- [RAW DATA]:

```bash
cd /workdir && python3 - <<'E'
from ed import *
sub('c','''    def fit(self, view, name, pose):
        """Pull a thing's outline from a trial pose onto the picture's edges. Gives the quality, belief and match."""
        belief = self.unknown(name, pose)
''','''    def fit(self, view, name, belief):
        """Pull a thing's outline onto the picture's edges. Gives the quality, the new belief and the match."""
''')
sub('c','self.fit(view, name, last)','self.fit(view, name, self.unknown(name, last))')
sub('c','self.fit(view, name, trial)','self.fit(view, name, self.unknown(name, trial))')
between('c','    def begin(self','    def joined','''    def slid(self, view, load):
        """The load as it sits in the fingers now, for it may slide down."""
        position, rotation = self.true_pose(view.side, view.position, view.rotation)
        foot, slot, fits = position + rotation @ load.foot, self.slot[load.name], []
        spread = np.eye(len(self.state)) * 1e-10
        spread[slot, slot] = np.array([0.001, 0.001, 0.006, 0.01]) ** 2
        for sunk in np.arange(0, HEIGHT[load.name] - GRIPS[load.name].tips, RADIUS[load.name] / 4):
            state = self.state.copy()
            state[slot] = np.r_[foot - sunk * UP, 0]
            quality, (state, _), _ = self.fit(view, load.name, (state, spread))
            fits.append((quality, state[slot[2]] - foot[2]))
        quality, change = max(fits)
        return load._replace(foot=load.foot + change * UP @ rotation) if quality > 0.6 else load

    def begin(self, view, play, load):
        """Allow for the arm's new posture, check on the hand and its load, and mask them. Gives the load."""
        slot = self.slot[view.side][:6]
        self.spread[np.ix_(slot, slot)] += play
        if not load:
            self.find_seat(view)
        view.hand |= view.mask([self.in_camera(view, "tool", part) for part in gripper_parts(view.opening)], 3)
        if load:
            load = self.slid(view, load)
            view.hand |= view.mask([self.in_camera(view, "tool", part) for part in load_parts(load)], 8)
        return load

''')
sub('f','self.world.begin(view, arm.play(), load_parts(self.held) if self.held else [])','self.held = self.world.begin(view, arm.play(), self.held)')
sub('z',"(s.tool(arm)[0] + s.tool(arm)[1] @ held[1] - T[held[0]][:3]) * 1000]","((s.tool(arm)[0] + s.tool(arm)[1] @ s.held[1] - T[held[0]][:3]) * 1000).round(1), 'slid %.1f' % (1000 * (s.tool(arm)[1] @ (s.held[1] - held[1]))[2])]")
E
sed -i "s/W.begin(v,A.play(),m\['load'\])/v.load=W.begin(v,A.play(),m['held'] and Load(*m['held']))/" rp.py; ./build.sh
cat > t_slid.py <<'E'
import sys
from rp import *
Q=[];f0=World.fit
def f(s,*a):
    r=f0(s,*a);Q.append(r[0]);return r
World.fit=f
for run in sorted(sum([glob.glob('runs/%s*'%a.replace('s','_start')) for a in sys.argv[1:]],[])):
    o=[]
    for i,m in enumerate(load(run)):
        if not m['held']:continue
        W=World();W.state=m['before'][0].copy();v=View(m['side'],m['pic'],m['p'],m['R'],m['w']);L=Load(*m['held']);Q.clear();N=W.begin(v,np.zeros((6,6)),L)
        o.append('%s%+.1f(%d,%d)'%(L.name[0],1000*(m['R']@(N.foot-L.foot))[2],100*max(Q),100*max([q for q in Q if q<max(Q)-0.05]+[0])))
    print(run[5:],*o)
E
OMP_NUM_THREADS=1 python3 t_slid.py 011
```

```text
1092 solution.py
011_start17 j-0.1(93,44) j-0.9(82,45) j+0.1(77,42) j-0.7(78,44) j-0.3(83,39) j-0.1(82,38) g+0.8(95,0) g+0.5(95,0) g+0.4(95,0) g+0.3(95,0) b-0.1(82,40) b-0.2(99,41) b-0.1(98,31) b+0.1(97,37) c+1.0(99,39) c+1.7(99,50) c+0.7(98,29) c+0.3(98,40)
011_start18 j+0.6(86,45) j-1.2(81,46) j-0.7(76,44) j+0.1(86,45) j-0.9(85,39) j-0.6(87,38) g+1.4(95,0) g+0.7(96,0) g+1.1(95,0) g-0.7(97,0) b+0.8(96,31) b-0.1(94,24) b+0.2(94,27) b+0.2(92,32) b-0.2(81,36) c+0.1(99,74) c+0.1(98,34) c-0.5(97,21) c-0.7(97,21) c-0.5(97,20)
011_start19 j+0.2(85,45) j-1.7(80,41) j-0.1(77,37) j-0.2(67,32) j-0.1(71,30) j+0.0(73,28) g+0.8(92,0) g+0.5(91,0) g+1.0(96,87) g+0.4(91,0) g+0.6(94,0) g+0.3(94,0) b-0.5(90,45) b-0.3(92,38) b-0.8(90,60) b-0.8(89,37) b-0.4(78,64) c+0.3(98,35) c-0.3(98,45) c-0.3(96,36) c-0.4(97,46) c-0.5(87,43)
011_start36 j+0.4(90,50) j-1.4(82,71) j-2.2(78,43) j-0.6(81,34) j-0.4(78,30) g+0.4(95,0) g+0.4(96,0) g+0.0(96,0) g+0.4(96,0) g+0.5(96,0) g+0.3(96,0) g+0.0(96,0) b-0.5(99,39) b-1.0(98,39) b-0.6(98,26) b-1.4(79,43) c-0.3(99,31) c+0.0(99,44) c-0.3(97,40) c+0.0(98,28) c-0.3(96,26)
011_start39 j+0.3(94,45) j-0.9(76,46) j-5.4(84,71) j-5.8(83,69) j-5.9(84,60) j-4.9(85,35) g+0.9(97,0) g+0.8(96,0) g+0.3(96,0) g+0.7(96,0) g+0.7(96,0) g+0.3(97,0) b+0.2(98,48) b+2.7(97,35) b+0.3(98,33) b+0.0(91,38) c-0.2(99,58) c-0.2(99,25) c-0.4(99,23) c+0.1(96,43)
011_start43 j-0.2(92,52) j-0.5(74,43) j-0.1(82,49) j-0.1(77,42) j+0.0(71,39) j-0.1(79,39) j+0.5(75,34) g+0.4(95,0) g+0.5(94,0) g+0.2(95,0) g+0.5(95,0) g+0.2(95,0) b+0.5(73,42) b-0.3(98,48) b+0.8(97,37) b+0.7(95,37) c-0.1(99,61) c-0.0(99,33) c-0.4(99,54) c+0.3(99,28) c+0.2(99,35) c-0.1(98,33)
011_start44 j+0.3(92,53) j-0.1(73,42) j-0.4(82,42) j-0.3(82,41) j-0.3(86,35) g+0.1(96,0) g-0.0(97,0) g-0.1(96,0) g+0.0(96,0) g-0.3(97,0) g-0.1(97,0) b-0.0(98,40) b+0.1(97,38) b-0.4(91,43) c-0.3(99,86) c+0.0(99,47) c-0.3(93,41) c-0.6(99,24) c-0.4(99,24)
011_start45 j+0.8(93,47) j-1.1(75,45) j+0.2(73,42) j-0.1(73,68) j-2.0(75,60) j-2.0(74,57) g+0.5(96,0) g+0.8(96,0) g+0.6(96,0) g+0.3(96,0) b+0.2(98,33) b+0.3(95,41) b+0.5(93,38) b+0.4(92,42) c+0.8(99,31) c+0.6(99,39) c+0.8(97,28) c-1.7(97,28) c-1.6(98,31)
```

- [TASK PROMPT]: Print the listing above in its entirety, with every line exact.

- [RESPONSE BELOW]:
```bash
cd /workdir && python3 - <<'E'
from ed import *
sub('c','''    def fit(self, view, name, pose):
        """Pull a thing's outline from a trial pose onto the picture's edges. Gives the quality, belief and match."""
        belief = self.unknown(name, pose)
''','''    def fit(self, view, name, belief):
        """Pull a thing's outline onto the picture's edges. Gives the quality, the new belief and the match."""
''')
sub('c','self.fit(view, name, last)','self.fit(view, name, self.unknown(name, last))')
sub('c','self.fit(view, name, trial)','self.fit(view, name, self.unknown(name, trial))')
between('c','    def begin(self','    def joined','''    def slid(self, view, load):
        """The load as it sits in the fingers now, for it may slide down."""
        position, rotation = self.true_pose(view.side, view.position, view.rotation)
        foot, slot, fits = position + rotation @ load.foot, self.slot[load.name], []
        spread = np.eye(len(self.state)) * 1e-10
        spread[slot, slot] = np.array([0.001, 0.001, 0.006, 0.01]) ** 2
        for sunk in np.arange(0, HEIGHT[load.name] - GRIPS[load.name].tips, RADIUS[load.name] / 4):
            state = self.state.copy()
            state[slot] = np.r_[foot - sunk * UP, 0]
            quality, (state, _), _ = self.fit(view, load.name, (state, spread))
            fits.append((quality, state[slot[2]] - foot[2]))
        quality, change = max(fits)
        return load._replace(foot=load.foot + change * UP @ rotation) if quality > 0.6 else load

    def begin(self, view, play, load):
        """Allow for the arm's new posture, check on the hand and its load, and mask them. Gives the load."""
        slot = self.slot[view.side][:6]
        self.spread[np.ix_(slot, slot)] += play
        if not load:
            self.find_seat(view)
        view.hand |= view.mask([self.in_camera(view, "tool", part) for part in gripper_parts(view.opening)], 3)
        if load:
            load = self.slid(view, load)
            view.hand |= view.mask([self.in_camera(view, "tool", part) for part in load_parts(load)], 8)
        return load

''')
sub('f','self.world.begin(view, arm.play(), load_parts(self.held) if self.held else [])','self.held = self.world.begin(view, arm.play(), self.held)')
sub('z',"(s.tool(arm)[0] + s.tool(arm)[1] @ held[1] - T[held[0]][:3]) * 1000]","((s.tool(arm)[0] + s.tool(arm)[1] @ s.held[1] - T[held[0]][:3]) * 1000).round(1), 'slid %.1f' % (1000 * (s.tool(arm)[1] @ (s.held[1] - held[1]))[2])]")
E
sed -i "s/W.begin(v,A.play(),m\['load'\])/v.load=W.begin(v,A.play(),m['held'] and Load(*m['held']))/" rp.py; ./build.sh
cat > t_slid.py <<'E'
import sys
from rp import *
Q=[];f0=World.fit
def f(s,*a):
    r=f0(s,*a);Q.append(r[0]);return r
World.fit=f
for run in sorted(sum([glob.glob('runs/%s*'%a.replace('s','_start')) for a in sys.argv[1:]],[])):
    o=[]
    for i,m in enumerate(load(run)):
        if not m['held']:continue
        W=World();W.state=m['before'][0].copy();v=View(m['side'],m['pic'],m['p'],m['R'],m['w']);L=Load(*m['held']);Q.clear();N=W.begin(v,np.zeros((6,6)),L)
        o.append('%s%+.1f(%d,%d)'%(L.name[0],1000*(m['R']@(N.foot-L.foot))[2],100*max(Q),100*max([q for q in Q if q<max(Q)-0.05]+[0])))
    print(run[5:],*o)
E
OMP_NUM_THREADS=1 python3 t_slid.py 011
```

```text
1092 solution.py
011_start17 j-0.1(93,44) j-0.9(82,45) j+0.1(77,42) j-0.7(78,44) j-0.3(83,39) j-0.1(82,38) g+0.8(95,0) g+0.5(95,0) g+0.4(95,0) g+0.3(95,0) b-0.1(82,40) b-0.2(99,41) b-0.1(98,31) b+0.1(97,37) c+1.0(99,39) c+1.7(99,50) c+0.7(98,29) c+0.3(98,40)
011_start18 j+0.6(86,45) j-1.2(81,46) j-0.7(76,44) j+0.1(86,45) j-0.9(85,39) j-0.6(87,38) g+1.4(95,0) g+0.7(96,0) g+1.1(95,0) g-0.7(97,0) b+0.8(96,31) b-0.1(94,24) b+0.2(94,27) b+0.2(92,32) b-0.2(81,36) c+0.1(99,74) c+0.1(98,34) c-0.5(97,21) c-0.7(97,21) c-0.5(97,20)
011_start19 j+0.2(85,45) j-1.7(80,41) j-0.1(77,37) j-0.2(67,32) j-0.1(71,30) j+0.0(73,28) g+0.8(92,0) g+0.5(91,0) g+1.0(96,87) g+0.4(91,0) g+0.6(94,0) g+0.3(94,0) b-0.5(90,45) b-0.3(92,38) b-0.8(90,60) b-0.8(89,37) b-0.4(78,64) c+0.3(98,35) c-0.3(98,45) c-0.3(96,36) c-0.4(97,46) c-0.5(87,43)
011_start36 j+0.4(90,50) j-1.4(82,71) j-2.2(78,43) j-0.6(81,34) j-0.4(78,30) g+0.4(95,0) g+0.4(96,0) g+0.0(96,0) g+0.4(96,0) g+0.5(96,0) g+0.3(96,0) g+0.0(96,0) b-0.5(99,39) b-1.0(98,39) b-0.6(98,26) b-1.4(79,43) c-0.3(99,31) c+0.0(99,44) c-0.3(97,40) c+0.0(98,28) c-0.3(96,26)
011_start39 j+0.3(94,45) j-0.9(76,46) j-5.4(84,71) j-5.8(83,69) j-5.9(84,60) j-4.9(85,35) g+0.9(97,0) g+0.8(96,0) g+0.3(96,0) g+0.7(96,0) g+0.7(96,0) g+0.3(97,0) b+0.2(98,48) b+2.7(97,35) b+0.3(98,33) b+0.0(91,38) c-0.2(99,58) c-0.2(99,25) c-0.4(99,23) c+0.1(96,43)
011_start43 j-0.2(92,52) j-0.5(74,43) j-0.1(82,49) j-0.1(77,42) j+0.0(71,39) j-0.1(79,39) j+0.5(75,34) g+0.4(95,0) g+0.5(94,0) g+0.2(95,0) g+0.5(95,0) g+0.2(95,0) b+0.5(73,42) b-0.3(98,48) b+0.8(97,37) b+0.7(95,37) c-0.1(99,61) c-0.0(99,33) c-0.4(99,54) c+0.3(99,28) c+0.2(99,35) c-0.1(98,33)
011_start44 j+0.3(92,53) j-0.1(73,42) j-0.4(82,42) j-0.3(82,41) j-0.3(86,35) g+0.1(96,0) g-0.0(97,0) g-0.1(96,0) g+0.0(96,0) g-0.3(97,0) g-0.1(97,0) b-0.0(98,40) b+0.1(97,38) b-0.4(91,43) c-0.3(99,86) c+0.0(99,47) c-0.3(93,41) c-0.6(99,24) c-0.4(99,24)
011_start45 j+0.8(93,47) j-1.1(75,45) j+0.2(73,42) j-0.1(73,68) j-2.0(75,60) j-2.0(74,57) g+0.5(96,0) g+0.8(96,0) g+0.6(96,0) g+0.3(96,0) b+0.2(98,33) b+0.3(95,41) b+0.5(93,38) b+0.4(92,42) c+0.8(99,31) c+0.6(99,39) c+0.8(97,28) c-1.7(97,28) c-1.6(98,31)
```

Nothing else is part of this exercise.